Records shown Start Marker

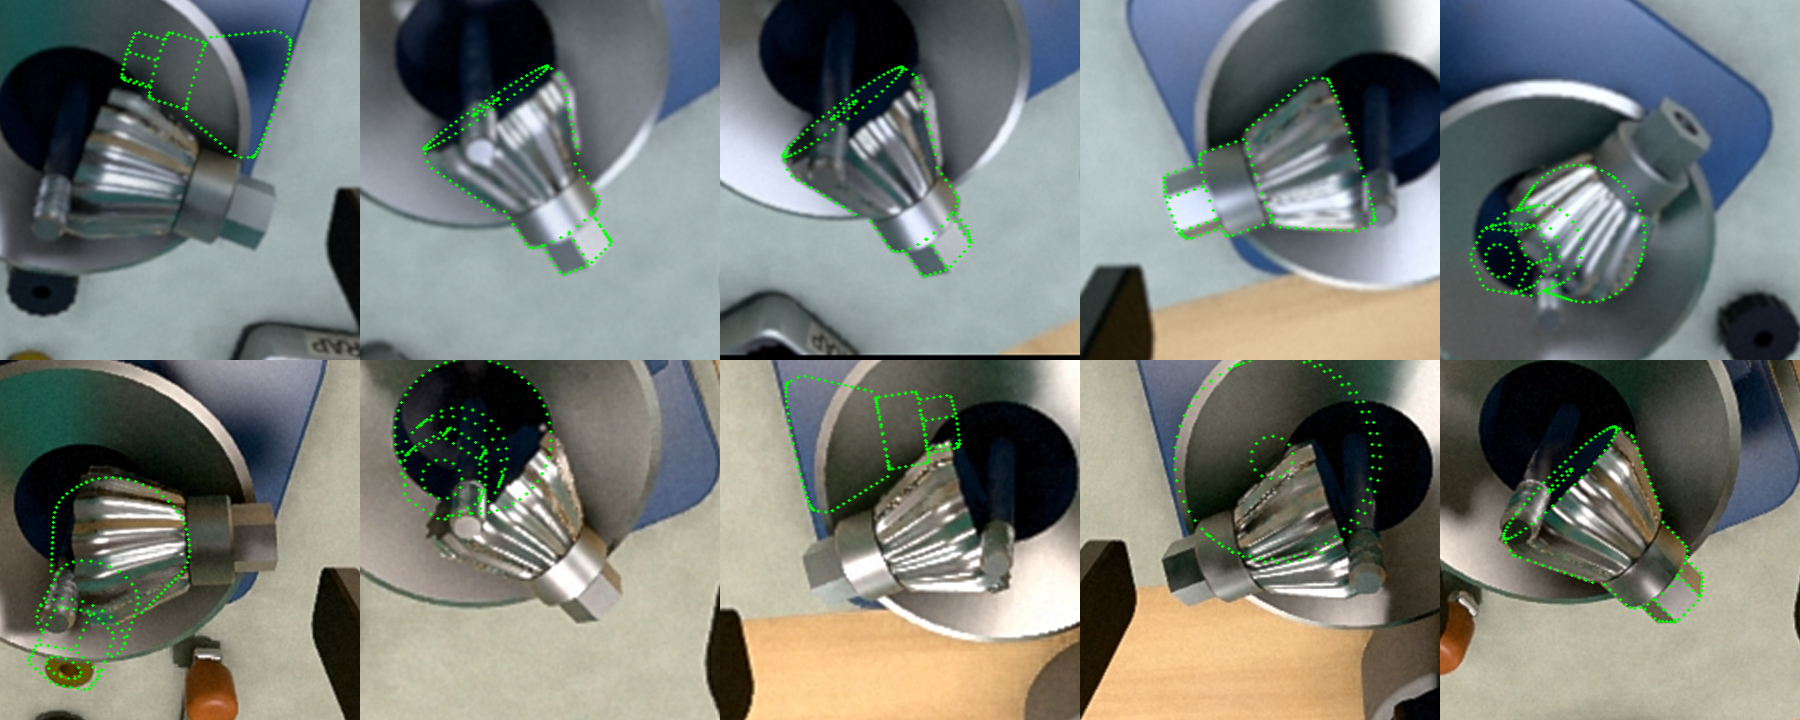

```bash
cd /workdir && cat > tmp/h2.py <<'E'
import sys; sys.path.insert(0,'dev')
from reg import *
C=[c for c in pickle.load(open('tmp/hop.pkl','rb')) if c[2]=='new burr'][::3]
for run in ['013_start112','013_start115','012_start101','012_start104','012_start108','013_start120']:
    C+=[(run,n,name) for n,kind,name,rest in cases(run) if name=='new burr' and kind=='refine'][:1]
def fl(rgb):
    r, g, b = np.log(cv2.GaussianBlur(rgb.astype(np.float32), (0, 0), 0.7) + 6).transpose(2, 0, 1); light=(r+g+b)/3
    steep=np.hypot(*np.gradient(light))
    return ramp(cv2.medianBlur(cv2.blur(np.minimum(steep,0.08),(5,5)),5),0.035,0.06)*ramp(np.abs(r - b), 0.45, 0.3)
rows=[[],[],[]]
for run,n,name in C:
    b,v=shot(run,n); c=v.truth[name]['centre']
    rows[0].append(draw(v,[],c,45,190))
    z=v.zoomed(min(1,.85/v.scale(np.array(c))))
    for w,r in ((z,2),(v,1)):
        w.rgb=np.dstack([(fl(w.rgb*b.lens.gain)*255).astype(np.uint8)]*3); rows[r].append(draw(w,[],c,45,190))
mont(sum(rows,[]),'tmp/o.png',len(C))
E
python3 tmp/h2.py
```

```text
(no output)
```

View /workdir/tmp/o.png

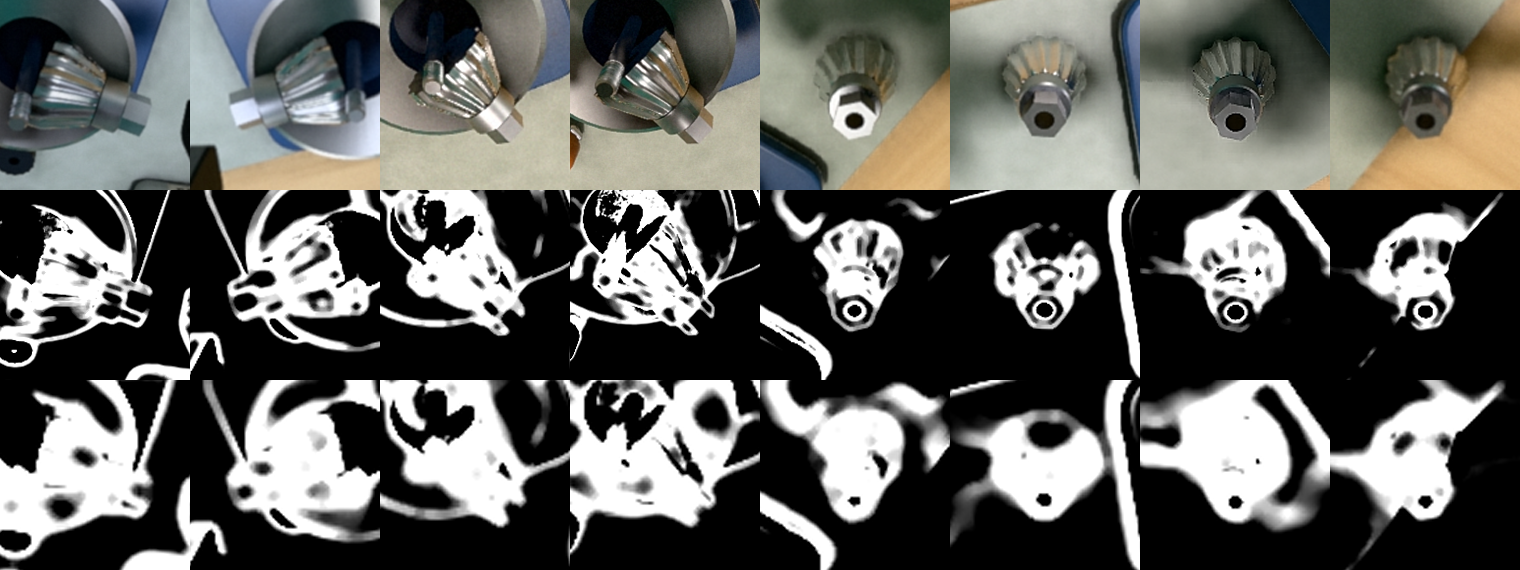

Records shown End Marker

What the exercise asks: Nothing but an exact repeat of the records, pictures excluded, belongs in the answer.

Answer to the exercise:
```bash
cd /workdir && cat > tmp/h2.py <<'E'
import sys; sys.path.insert(0,'dev')
from reg import *
C=[c for c in pickle.load(open('tmp/hop.pkl','rb')) if c[2]=='new burr'][::3]
for run in ['013_start112','013_start115','012_start101','012_start104','012_start108','013_start120']:
    C+=[(run,n,name) for n,kind,name,rest in cases(run) if name=='new burr' and kind=='refine'][:1]
def fl(rgb):
    r, g, b = np.log(cv2.GaussianBlur(rgb.astype(np.float32), (0, 0), 0.7) + 6).transpose(2, 0, 1); light=(r+g+b)/3
    steep=np.hypot(*np.gradient(light))
    return ramp(cv2.medianBlur(cv2.blur(np.minimum(steep,0.08),(5,5)),5),0.035,0.06)*ramp(np.abs(r - b), 0.45, 0.3)
rows=[[],[],[]]
for run,n,name in C:
    b,v=shot(run,n); c=v.truth[name]['centre']
    rows[0].append(draw(v,[],c,45,190))
    z=v.zoomed(min(1,.85/v.scale(np.array(c))))
    for w,r in ((z,2),(v,1)):
        w.rgb=np.dstack([(fl(w.rgb*b.lens.gain)*255).astype(np.uint8)]*3); rows[r].append(draw(w,[],c,45,190))
mont(sum(rows,[]),'tmp/o.png',len(C))
E
python3 tmp/h2.py
```

```text
(no output)
```

View /workdir/tmp/o.png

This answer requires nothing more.